— Проклятая судьба принесла его сюда теперь, когда все мои войска далеко, а у меня осталось слишком мало сил, чтобы усмирить его, если он начнет мне докучать. Пусть один из твоих сыновей, о Корунд, садится в седло и скачет на юг в Зорн и Пермио, где соберет несколько десятков солдат из пастухов и крестьян так быстро, как только сможет. Это приказ.
Ла Файриз и его воины обменялись с хозяевами приветствиями, дань была уплачена, и для них были выделены спальные покои, а день уже клонился к вечеру. И все собрались в юго-восточном крыле дворца в огромном пиршественном зале, построенном Горайсом XI, когда тот взошел на престол; и далеко он превосходил своими роскошью и величием старый зал, где томились в заточении лорд Юсс и лорд Брандох Даэй. Было в нем семь равновеликих стен из темно-зеленой яшмы с кроваво-красными крапинами. В каждом из семи углов стояла кариатида из массивной глыбы черного змеевика в виде трехглавого великана, склонявшегося под весом чудовищного краба, высеченного из того же камня. Могучие клешни этих семи крабов поддерживали свод крыши, отполированный и покрытый выполненными в темных и дымчатых тонах, под стать мрачному великолепию этого зала, изображениями битв, охоты и поединков.
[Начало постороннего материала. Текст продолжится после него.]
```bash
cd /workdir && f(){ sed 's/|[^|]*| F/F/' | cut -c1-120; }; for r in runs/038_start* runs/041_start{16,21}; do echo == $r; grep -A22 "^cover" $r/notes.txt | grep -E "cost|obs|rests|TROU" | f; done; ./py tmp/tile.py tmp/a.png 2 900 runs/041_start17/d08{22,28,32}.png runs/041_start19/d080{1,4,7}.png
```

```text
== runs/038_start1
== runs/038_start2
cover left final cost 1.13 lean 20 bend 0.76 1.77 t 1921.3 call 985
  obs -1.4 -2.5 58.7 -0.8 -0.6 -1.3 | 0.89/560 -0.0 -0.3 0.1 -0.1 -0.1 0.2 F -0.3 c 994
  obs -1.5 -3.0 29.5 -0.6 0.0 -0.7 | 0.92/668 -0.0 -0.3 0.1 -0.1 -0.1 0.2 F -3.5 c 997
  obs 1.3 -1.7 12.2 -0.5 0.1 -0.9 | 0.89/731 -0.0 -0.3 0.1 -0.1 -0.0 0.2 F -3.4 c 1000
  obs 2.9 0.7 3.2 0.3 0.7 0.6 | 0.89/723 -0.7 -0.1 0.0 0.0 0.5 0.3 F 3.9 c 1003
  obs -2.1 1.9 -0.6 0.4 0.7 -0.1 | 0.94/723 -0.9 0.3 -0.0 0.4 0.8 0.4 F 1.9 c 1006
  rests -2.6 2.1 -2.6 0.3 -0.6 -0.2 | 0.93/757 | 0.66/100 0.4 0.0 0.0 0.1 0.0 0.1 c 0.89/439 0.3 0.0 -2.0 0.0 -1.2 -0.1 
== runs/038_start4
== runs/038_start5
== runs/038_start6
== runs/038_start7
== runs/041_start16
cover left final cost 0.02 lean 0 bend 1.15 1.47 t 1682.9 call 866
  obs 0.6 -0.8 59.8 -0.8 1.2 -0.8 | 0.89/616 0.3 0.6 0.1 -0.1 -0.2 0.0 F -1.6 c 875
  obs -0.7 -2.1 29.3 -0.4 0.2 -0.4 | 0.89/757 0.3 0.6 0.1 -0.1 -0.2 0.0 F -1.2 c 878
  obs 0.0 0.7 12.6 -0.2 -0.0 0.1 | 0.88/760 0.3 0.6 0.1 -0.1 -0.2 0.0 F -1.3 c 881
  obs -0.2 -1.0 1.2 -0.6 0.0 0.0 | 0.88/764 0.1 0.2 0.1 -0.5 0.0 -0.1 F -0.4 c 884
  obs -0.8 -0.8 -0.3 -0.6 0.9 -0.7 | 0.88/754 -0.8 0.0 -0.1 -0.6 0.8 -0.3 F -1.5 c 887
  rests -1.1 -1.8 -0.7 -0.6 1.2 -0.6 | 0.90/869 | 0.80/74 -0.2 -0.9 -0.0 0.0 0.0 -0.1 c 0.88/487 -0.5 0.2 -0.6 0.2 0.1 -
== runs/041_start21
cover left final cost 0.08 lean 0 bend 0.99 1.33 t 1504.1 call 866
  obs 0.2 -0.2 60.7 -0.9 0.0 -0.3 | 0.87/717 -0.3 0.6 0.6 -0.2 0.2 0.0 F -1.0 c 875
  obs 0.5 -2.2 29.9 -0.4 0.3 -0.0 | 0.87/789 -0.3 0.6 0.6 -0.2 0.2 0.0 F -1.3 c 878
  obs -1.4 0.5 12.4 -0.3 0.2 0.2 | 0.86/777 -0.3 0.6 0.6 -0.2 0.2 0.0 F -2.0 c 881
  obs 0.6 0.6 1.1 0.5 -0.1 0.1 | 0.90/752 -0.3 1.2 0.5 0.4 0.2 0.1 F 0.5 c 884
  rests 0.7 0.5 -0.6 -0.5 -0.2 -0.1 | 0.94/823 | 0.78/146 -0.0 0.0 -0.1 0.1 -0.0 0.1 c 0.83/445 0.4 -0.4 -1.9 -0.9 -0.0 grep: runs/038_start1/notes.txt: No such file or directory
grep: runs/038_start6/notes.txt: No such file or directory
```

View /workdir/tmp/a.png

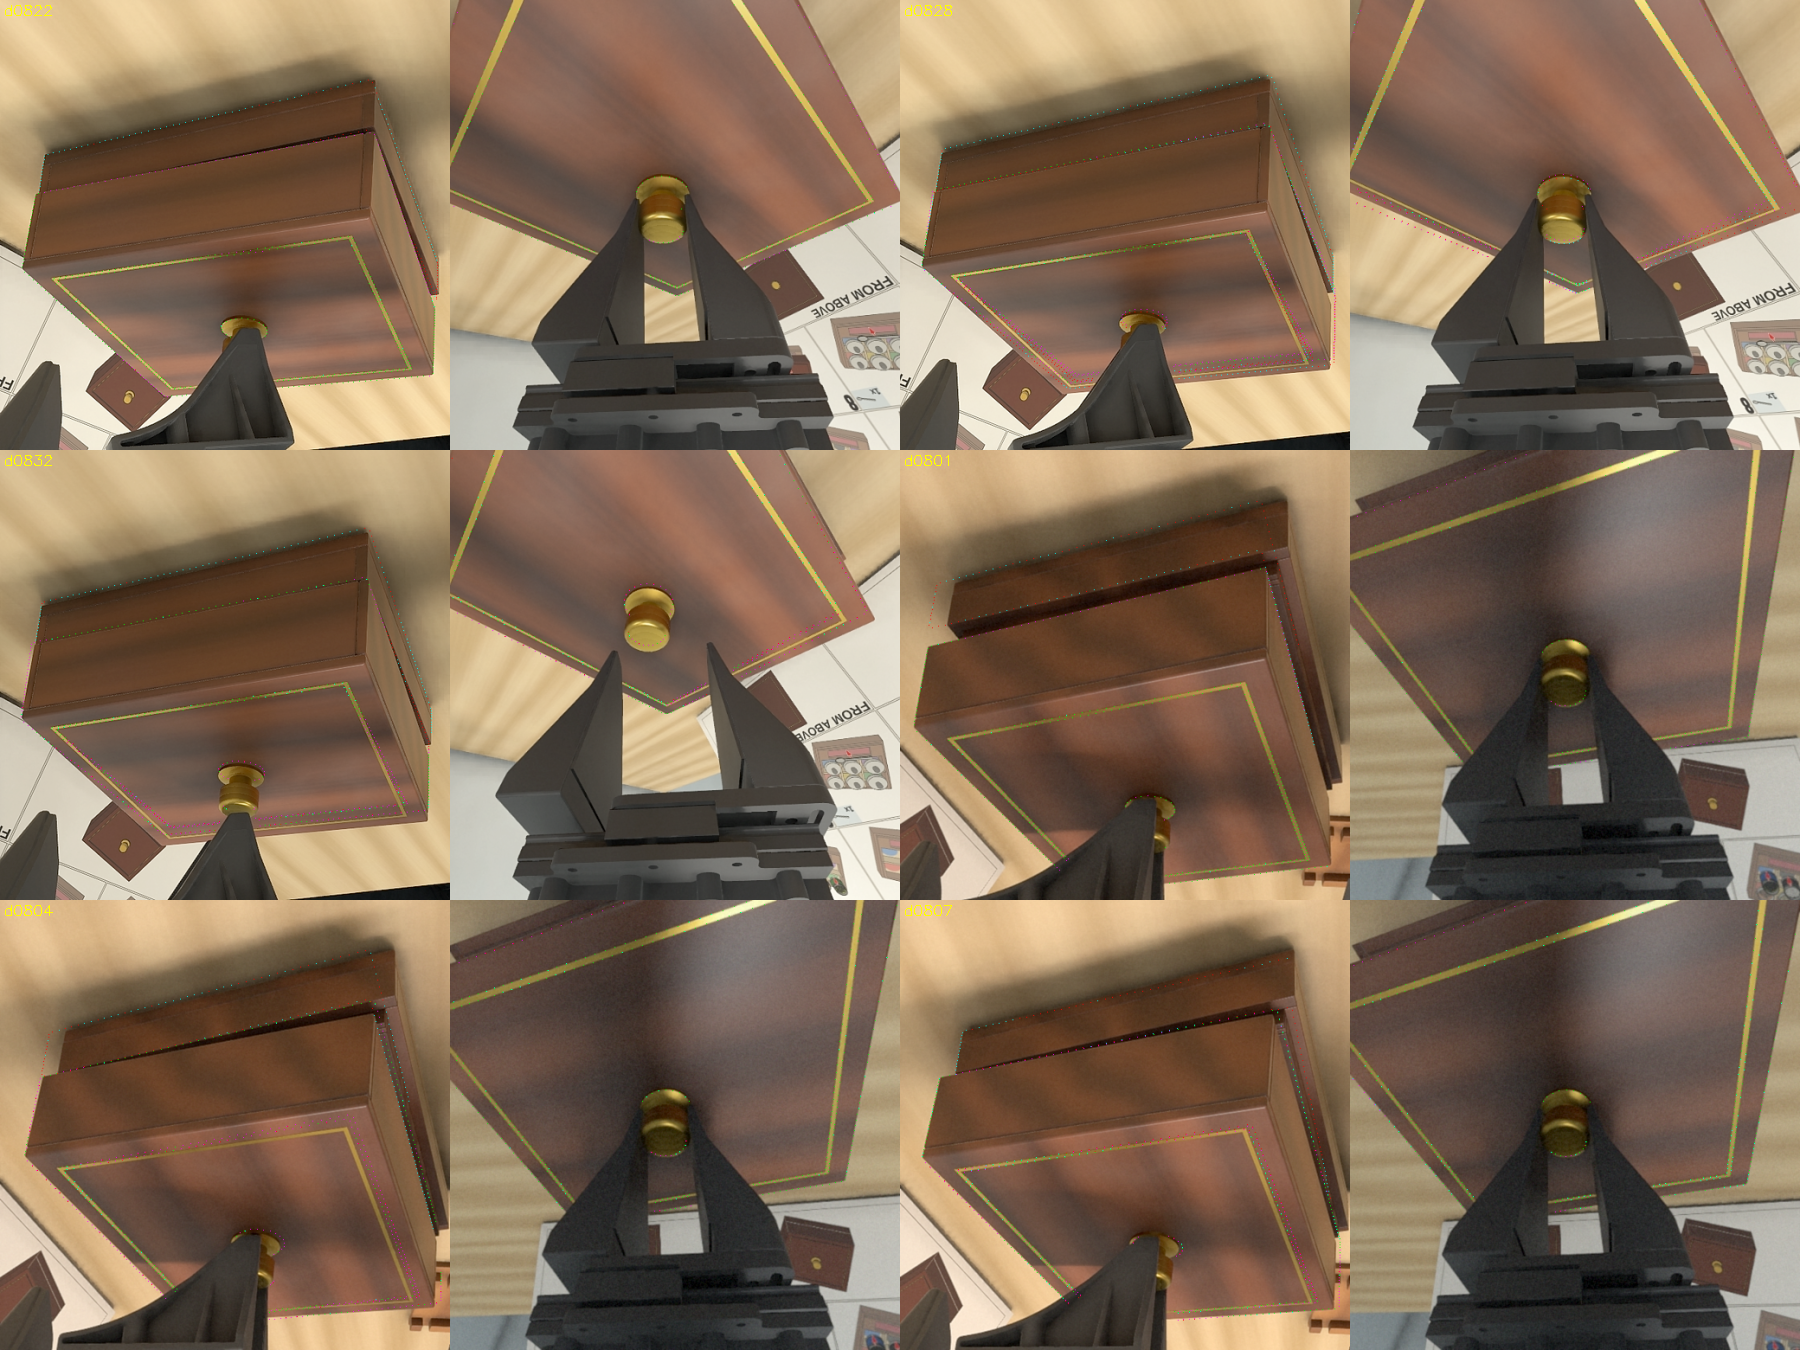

Под окнами на стенах поблескивало охотничье и военное оружие; на двух же глухих стенах были прибиты черепа и кости всех тех воинов, что боролись в свое время с королем Горайсом XI, прежде чем тот в недобрый час ответил на вызов Голдри Блусско. В углу напротив двери стоял длинный стол, а за ним резная скамья; вдоль стен были поставлены два еще более длинных стола со скамьями возле них, доходившие почти до дверей и образовывавшие с первым столом прямоугольник. У центра стола, что справа от дверей, стоял трон из старого кипарисового дерева, большой и красивый, с расшитыми золотом подушками из черного бархата. У стола напротив стоял другой трон, пониже, и подушки на нем были расшиты серебром. В пространстве между столами стояли в ряд пять тяжелых железных жаровен с ножками в форме орлиных когтей, а за скамьями по обе стороны — девять больших подставок для факелов, дабы освещать зал с приходом ночи; еще семь были помещены вровень со стенами и на равных расстояниях друг от друга за поперечной скамьей. Пол был вымощен сливочно-белым стеатитом с сочными коричневыми и черными прожилками и вкраплениями пурпурного и алого. Покоившиеся на огромных козлах столы были вытесаны из тусклого полированного камня, усыпанного крохотными, будто атомы, золотыми искрами.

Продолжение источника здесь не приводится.